Submitted by tislas on
Description

 I am interested in studying the embodied and affective manifestations of climate change in addition to evaluating the landscapes and environments that are also viewed as embodying the changes of climate change. My interests therefore lie within the human-non-human networks of affective entanglements. In going forward with visualizing this project, I will be building upon my past preliminary research done in Coamiles, Nayarit, Mexico with ejidatarios. I will specifically be attempting to visualize the ways in which the ejidatarios that I worked with (many of whom are 40 years or older) have aged and transformed alongside and because of the land/landscapes they work and engage with. In attempting to visualize this, I hope to illustrate the everyday, intimate, and possibly even mundane changes in both body and land that ejidatarios experience and articulate as climate change.
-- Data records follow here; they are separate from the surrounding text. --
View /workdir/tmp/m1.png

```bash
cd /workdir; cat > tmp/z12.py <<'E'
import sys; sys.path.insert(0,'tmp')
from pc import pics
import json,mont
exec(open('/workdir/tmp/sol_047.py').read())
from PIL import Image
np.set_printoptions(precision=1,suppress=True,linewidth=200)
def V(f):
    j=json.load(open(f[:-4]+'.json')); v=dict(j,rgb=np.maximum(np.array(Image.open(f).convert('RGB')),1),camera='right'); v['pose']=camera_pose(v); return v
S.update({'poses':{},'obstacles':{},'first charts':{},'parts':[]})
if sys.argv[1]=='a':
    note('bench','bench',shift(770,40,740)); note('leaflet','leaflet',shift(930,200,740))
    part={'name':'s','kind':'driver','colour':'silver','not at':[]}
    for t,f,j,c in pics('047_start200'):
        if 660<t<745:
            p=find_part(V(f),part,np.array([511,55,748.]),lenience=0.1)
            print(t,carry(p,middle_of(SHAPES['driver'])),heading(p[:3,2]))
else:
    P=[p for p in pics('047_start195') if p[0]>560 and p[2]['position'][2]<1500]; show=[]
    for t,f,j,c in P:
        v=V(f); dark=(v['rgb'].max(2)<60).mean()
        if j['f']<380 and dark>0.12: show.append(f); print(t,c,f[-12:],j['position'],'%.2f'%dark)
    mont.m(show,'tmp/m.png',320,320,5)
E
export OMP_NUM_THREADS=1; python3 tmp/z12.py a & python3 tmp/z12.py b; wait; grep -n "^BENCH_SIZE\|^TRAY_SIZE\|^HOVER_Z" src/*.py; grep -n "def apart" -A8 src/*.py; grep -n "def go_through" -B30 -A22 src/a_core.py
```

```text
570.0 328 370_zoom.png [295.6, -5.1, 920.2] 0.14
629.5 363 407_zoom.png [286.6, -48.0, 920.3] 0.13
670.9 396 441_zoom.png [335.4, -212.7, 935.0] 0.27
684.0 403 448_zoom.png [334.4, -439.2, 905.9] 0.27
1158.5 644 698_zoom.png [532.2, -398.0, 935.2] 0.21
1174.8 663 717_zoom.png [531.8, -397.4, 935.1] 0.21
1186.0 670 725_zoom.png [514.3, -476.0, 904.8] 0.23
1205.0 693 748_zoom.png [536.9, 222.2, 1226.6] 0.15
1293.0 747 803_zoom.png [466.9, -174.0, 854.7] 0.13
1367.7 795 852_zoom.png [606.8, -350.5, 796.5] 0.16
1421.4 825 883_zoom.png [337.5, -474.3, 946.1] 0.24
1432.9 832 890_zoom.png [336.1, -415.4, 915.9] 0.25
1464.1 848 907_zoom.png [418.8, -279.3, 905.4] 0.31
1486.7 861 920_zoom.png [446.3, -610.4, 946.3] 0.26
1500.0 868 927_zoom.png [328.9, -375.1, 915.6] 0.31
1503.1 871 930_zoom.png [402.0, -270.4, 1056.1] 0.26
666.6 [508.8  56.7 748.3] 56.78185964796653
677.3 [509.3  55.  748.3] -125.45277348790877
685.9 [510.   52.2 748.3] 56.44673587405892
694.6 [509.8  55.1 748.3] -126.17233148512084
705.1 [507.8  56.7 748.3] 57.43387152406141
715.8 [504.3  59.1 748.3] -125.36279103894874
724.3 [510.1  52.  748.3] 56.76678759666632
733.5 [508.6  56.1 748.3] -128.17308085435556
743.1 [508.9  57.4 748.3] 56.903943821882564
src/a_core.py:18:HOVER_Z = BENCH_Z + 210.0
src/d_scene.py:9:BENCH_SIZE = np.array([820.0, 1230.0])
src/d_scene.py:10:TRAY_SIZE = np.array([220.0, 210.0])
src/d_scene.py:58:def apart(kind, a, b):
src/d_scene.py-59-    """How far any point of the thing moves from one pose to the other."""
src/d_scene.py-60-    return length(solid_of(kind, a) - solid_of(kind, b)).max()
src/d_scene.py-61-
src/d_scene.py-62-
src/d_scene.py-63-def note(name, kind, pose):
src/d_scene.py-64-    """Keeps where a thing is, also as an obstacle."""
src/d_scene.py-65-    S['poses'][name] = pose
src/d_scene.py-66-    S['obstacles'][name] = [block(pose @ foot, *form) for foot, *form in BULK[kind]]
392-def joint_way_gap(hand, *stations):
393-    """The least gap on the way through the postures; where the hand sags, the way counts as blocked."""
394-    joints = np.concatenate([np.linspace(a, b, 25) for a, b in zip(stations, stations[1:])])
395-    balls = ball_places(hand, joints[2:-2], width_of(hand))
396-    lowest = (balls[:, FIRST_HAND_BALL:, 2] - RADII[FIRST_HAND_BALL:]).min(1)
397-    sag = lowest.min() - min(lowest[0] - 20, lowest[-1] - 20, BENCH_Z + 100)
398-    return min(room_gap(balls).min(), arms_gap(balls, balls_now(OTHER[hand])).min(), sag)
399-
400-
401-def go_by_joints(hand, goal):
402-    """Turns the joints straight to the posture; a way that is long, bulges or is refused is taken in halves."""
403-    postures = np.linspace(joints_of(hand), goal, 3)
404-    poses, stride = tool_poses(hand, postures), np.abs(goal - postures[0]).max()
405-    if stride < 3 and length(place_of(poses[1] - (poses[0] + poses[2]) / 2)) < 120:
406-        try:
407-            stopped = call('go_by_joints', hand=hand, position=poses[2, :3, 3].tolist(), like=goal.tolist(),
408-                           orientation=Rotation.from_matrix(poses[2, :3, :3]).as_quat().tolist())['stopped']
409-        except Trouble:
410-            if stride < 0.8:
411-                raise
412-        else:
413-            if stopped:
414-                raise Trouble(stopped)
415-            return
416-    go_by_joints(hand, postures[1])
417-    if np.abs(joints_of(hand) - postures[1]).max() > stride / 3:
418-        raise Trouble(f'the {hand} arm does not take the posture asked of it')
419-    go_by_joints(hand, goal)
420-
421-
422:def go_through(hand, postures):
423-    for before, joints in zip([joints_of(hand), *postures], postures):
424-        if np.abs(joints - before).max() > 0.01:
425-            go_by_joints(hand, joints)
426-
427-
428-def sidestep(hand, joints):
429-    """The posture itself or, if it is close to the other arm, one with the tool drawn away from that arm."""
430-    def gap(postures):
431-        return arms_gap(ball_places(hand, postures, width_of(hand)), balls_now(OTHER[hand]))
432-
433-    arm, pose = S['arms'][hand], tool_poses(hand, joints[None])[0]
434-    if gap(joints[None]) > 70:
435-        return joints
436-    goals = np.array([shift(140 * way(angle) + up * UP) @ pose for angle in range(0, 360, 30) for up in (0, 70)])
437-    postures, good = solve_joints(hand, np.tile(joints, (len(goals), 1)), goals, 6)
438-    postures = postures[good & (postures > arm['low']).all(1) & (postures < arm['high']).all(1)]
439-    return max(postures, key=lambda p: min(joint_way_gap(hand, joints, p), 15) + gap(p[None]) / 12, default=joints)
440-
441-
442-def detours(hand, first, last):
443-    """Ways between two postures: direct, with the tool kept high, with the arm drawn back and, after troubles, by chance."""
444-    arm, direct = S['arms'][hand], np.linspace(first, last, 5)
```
I find this pertinent to the work of visualizing toxic subjects since it forces us to look into the forms of toxicity we may possibly look over, that being the slow, bodily experiences of aging bodies. I also hope to illustrate how these more quotidian narratives compare to how climate change is popularly imagined. In doing so, I aspire to locate where the everyday experience of farmers lie within broader Anthropocene and climate change debates. I will thus primarily be utilizing on my own personal photography, the images produced by the farmers themselves, in addition to archival material.